Lipid Transport Involving Chloroplast Envelope Membranes in Plants and Algae

Lipid trafficking between the endoplasmic reticulum (ER) and chloroplasts is essential in plant cells and involves two transport complexes in the inner and outer envelope membrane, respectively. The TGD1,2,3 ABC transporter complex so named after the accumulation of trigalactosyldiacylglycerol in the Arabidopsis mutants, consists of a permease (TGD1), an ATPase (TGD3), and substrate binding protein (TGD2). It is located in the inner envelope membrane, but TGD2 is proposed to reach out to the outer envelope membrane to facilitate lipid transfer. TGD4 forms a complex in the outer envelope membrane. TGD2 as well as TGD4 bind phosphatidic acid. However, the actual transported substrates remain to be defined. Novel in vivo and in vitro approaches are applied to address this issue.

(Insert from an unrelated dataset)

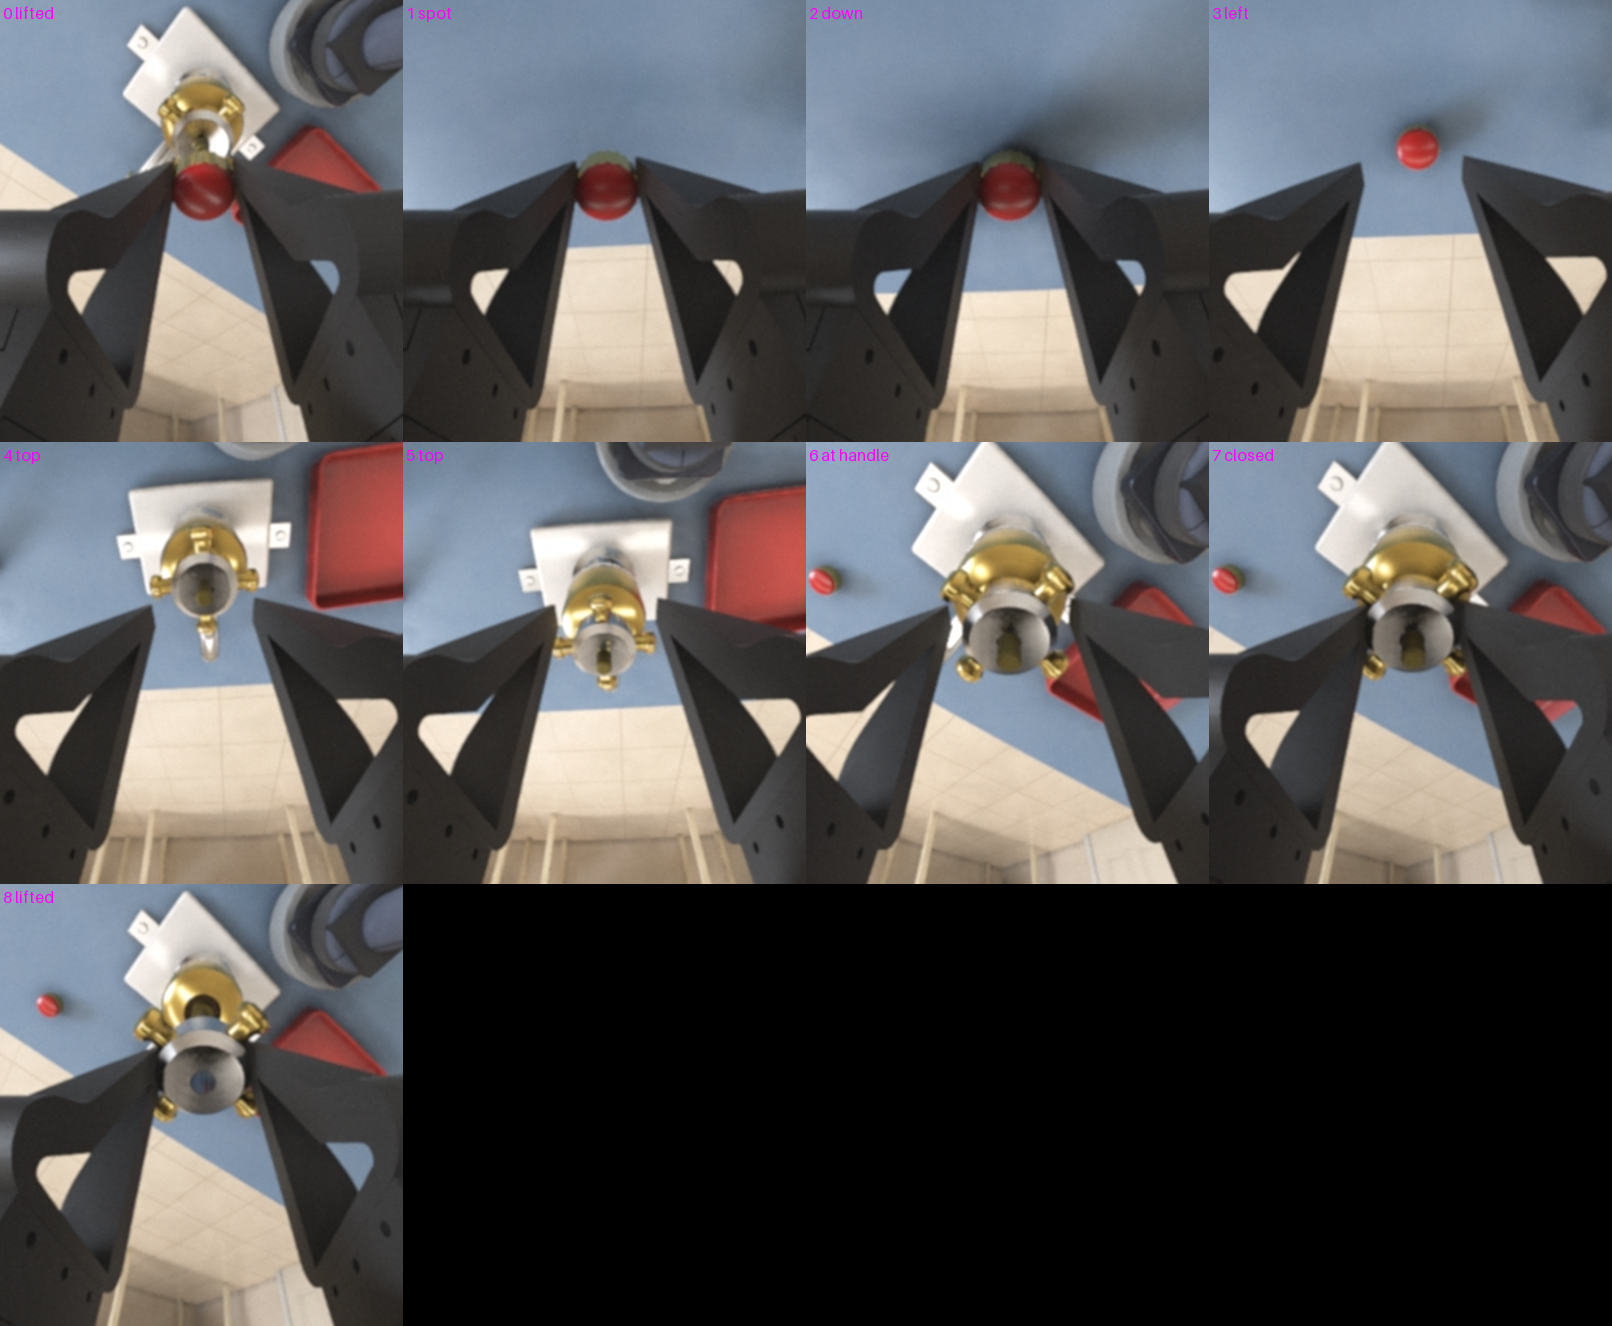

Until recently, the green alga Chlamydomonas was not thought to utilize lipid precursors from the ER for the assembly of chloroplast lipids. However, the isolation and analysis of a TGD2 loss‐of‐function mutant of Chlamydomonas suggest that ER to chloroplast lipid transfer takes place in this alga. However, phenotypes of the respective mutants in Arabidopsis and Chlamydomonas differ in specific aspects that may shed new light onto the function of these complexes in Chlamydomonas and Arabidopsis.